Certains peuples du Nouveau-Mexique et d’Arizona (Pueblos, Hopi, Zuňi) brassaient de la bière de maïs avant l’arrivée des Européens, d’autres plus récemment (Apaches, Navajos, Comanches). D’où est venue cette technique ? Des peuples du Mexique pense-t-on : Tarahumara, Pima, Papago, et plus anciennement de leurs ancêtres Mogollon, Hohokam et Anasazi. Mais si les Apaches originaires des Grandes Plaines ont adopté la bière de maïs il y a plusieurs siècles[2] , pourquoi cette technique ne s’est pas propagée parmi les autres tribus indiennes d’Amérique du Nord pratiquant l’agriculture vers le 16ème siècle ?[3]
Depuis Valery Havard, les données se sont accumulées :
- Une archéologie américaine et mexicaine découvrant le lointain passé nord-américain et l’histoire commune des cultures et des peuples habitant le Mexique et le Sud des Etats-Unis actuels avant l’époque coloniale.
- L’histoire des plantes est aujourd’hui mieux connue. De petits épis de maïs primitifs ont été trouvés sur cinq sites différents au Nouveau-Mexique et en Arizona. La diversité climatique des sites est grande puisqu'elle va du bassin de Tucson dans le désert de l'Arizona (700 m), à une grotte rocheuse sur le plateau du Colorado (2200 m). Le maïs primitif qu'ils cultivaient était déjà adapté à un climat chaud et sec avec des saisons courtes, ce qui postule un foyer secondaire de domestication de plantes alimentaires dans le Sud-ouest américain (Merrill & al. 2009) [4] .
- Une meilleure connaissance des premières explorations espagnoles, françaises et anglaises des 16ème et 17ème siècles grâce à la publication et l’étude de textes importants.
- Un questionnement sur les sociétés amérindiennes débarrassé des clichés coloniaux présentant les Indiens comme des primitifs dénués de toute société avancée. La découverte des Anciens Pueblos et les fouilles des grands tertres de Cahokia dans le Mississippi ont révélé des sociétés amérindiennes très développées et des structures sociales complexes contredisant la vision primitiviste des colons européens.
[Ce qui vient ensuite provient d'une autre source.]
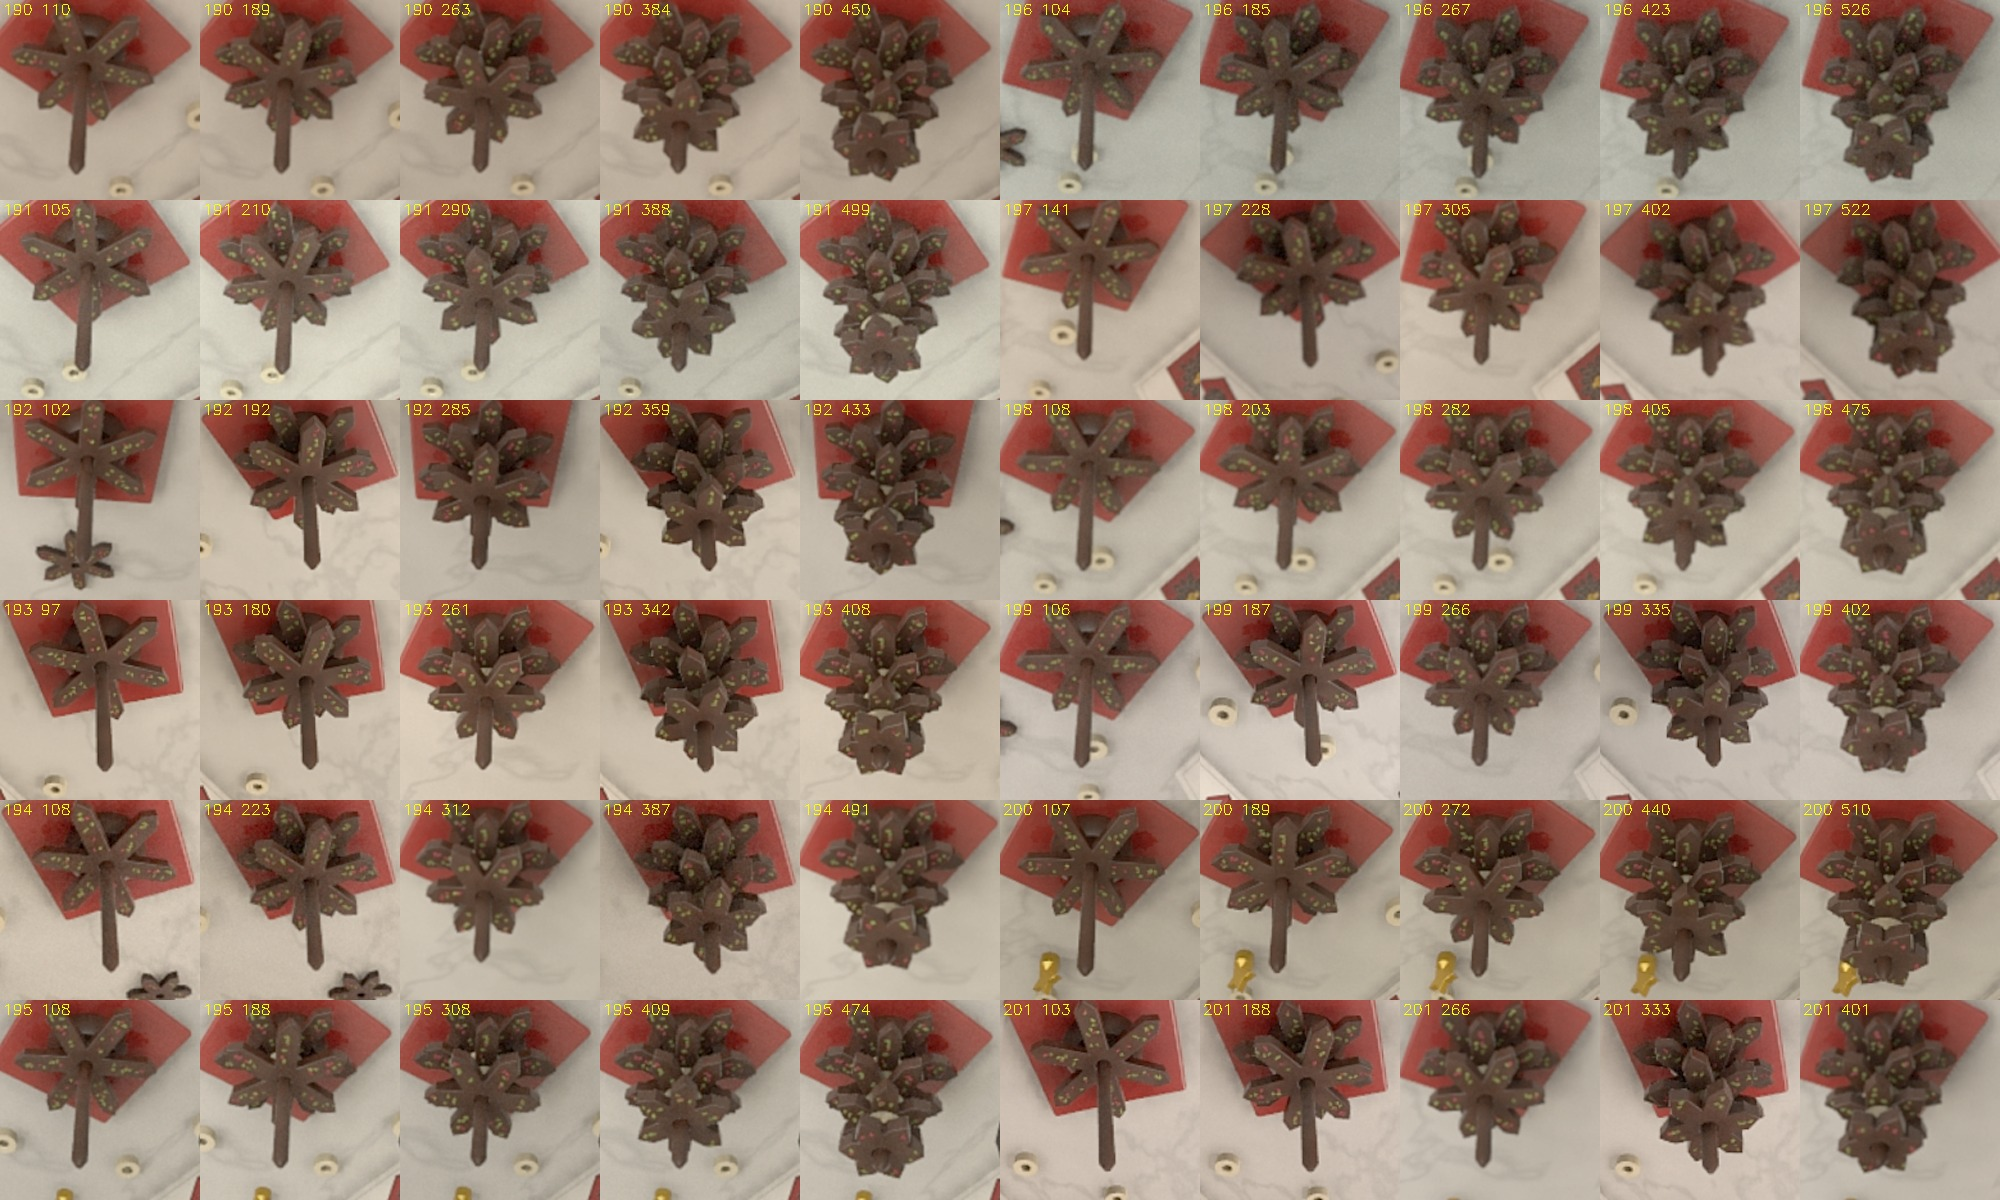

Ces nouvelles données permettent-elles de rouvrir le dossier des boissons fermentées amérindiennes, d’interroger leur histoire, leur présence ou leur absence sur l’ensemble du sous-continent nord-américain ?
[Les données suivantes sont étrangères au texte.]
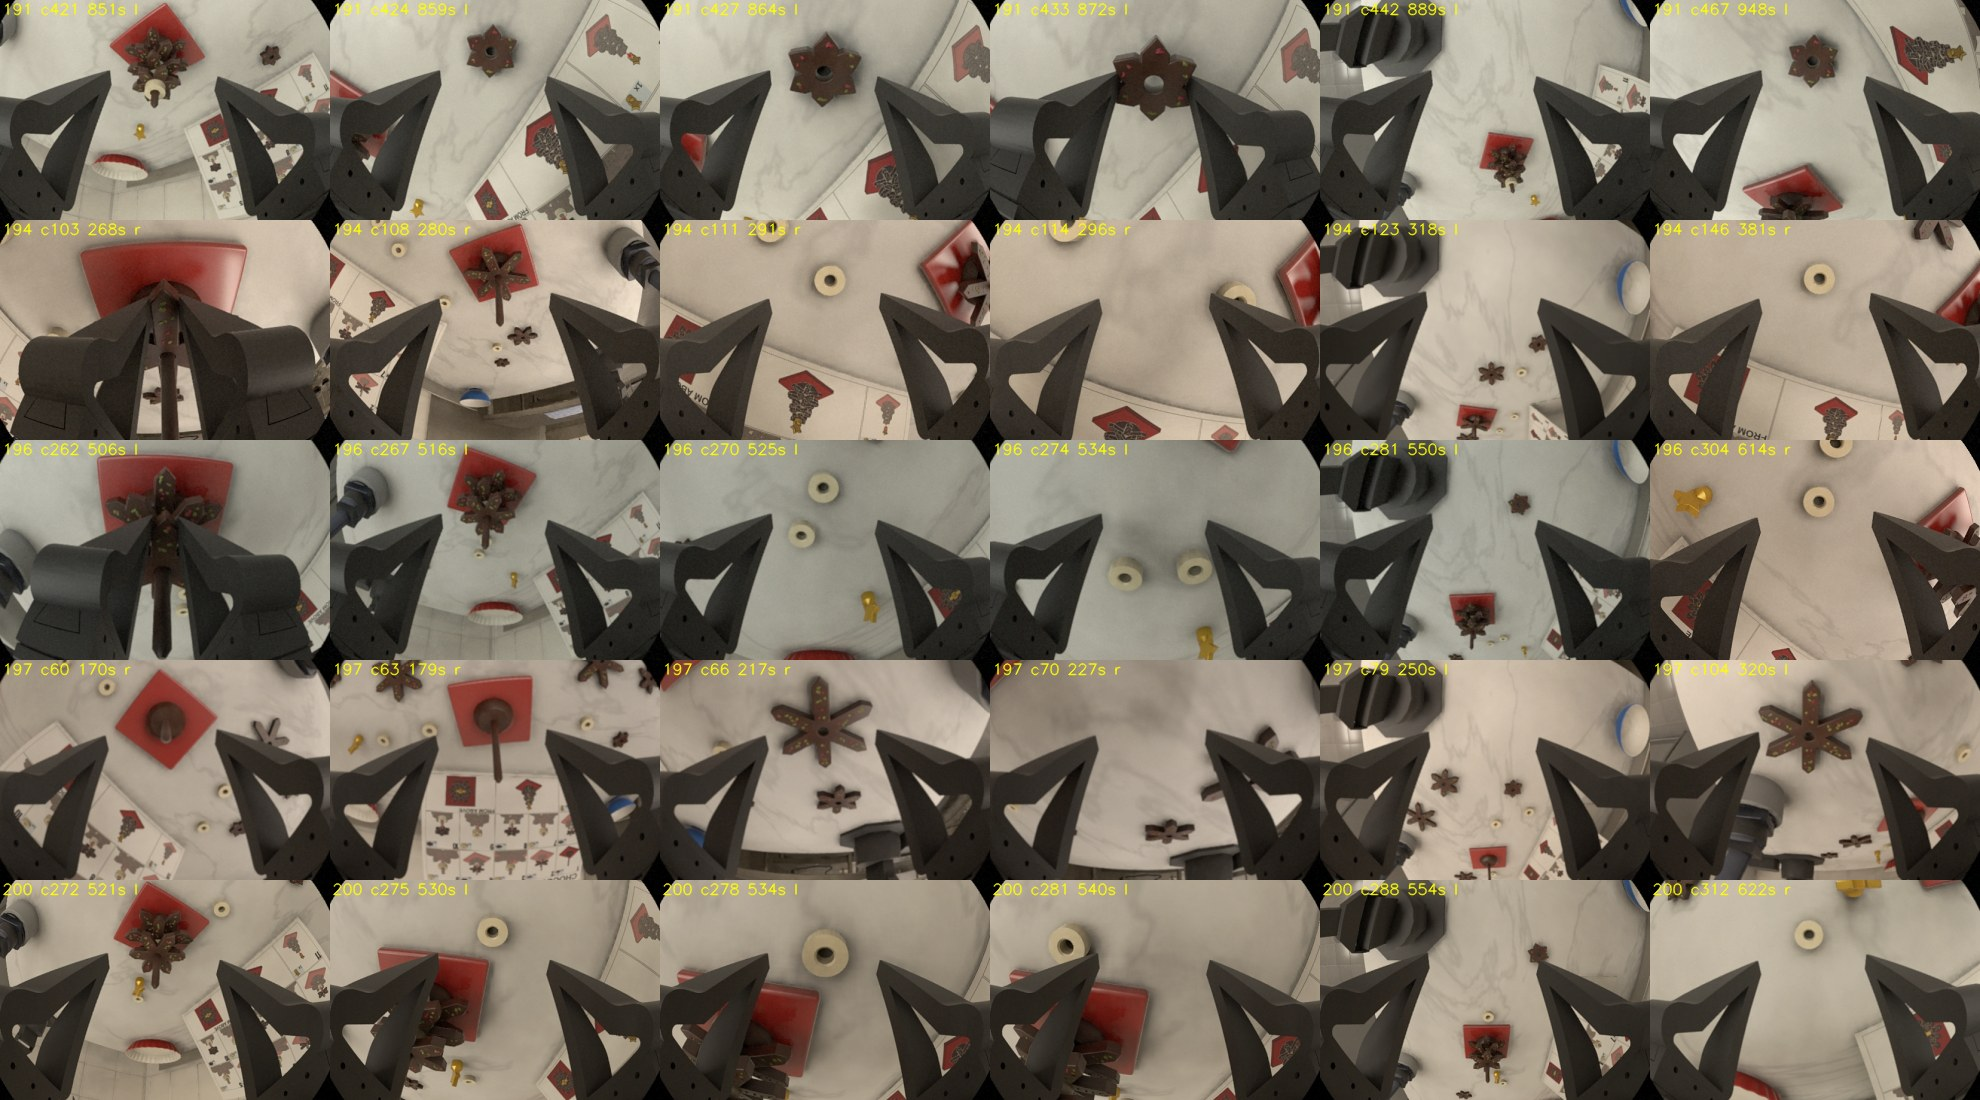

[1] “Avant l'arrivée de Christophe Colomb sur les côtes de l'hémisphère occidental, on estime que 4,4 à 12,25 millions d'autochtones vivaient dans ce qui est aujourd'hui les États-Unis (Thornton, 1987). Après environ 400 ans de colonisation, la population indigène a atteint un nadir de seulement 250 000 personnes en 1900 (Thornton). Heureusement, les populations autochtones se sont quelque peu rétablies après 1900, et actuellement, environ 4,1 millions d'Amérindiens vivent aux États-Unis (Ogonswole, 2002).” (Szlemko & al. 2006, 439)
[2] Les Apaches, tout comme les Navajos, sont d'origine athabascane (Nord-Ouest du Canada-Alaska actuel), une origine commune basée sur des caractéristiques linguistiques. En migrant vers le sud le long de la côte du Pacifique et des montagnes Rocheuses, ils sont arrivés tardivement dans le Sud-Ouest entre 1000 et 1550 après J.-C. dans les régions actuelles de l'Arizona, du Nouveau-Mexique, de Sonora et de Chihuahua (Josephy, 1991). In Abbott Patrick 1996, p. 3. American Indian and Alaska native aboriginal use of alcohol in the United States
[3] Les Grandes Plaines étaient habitées par des peuples chasseurs de bisons nomadisant entre le Mississippi et les Rocheuses. Mais d’autres peuples sédentarisés (Mandan, Arikara) le long des fleuves pratiquaient dans la même région l’agriculture des Trois Sœurs, un mode de vie qui les destinait à être également brasseurs de bière. A noter que les Hohokam savaient graver des conches avec de l’acide obtenu par fermentation du jus des fruits du cactus pitaya (Hylocereus undatus), technique impliquant que la fermentation lactique soit précédée d’une fermentation alcoolique.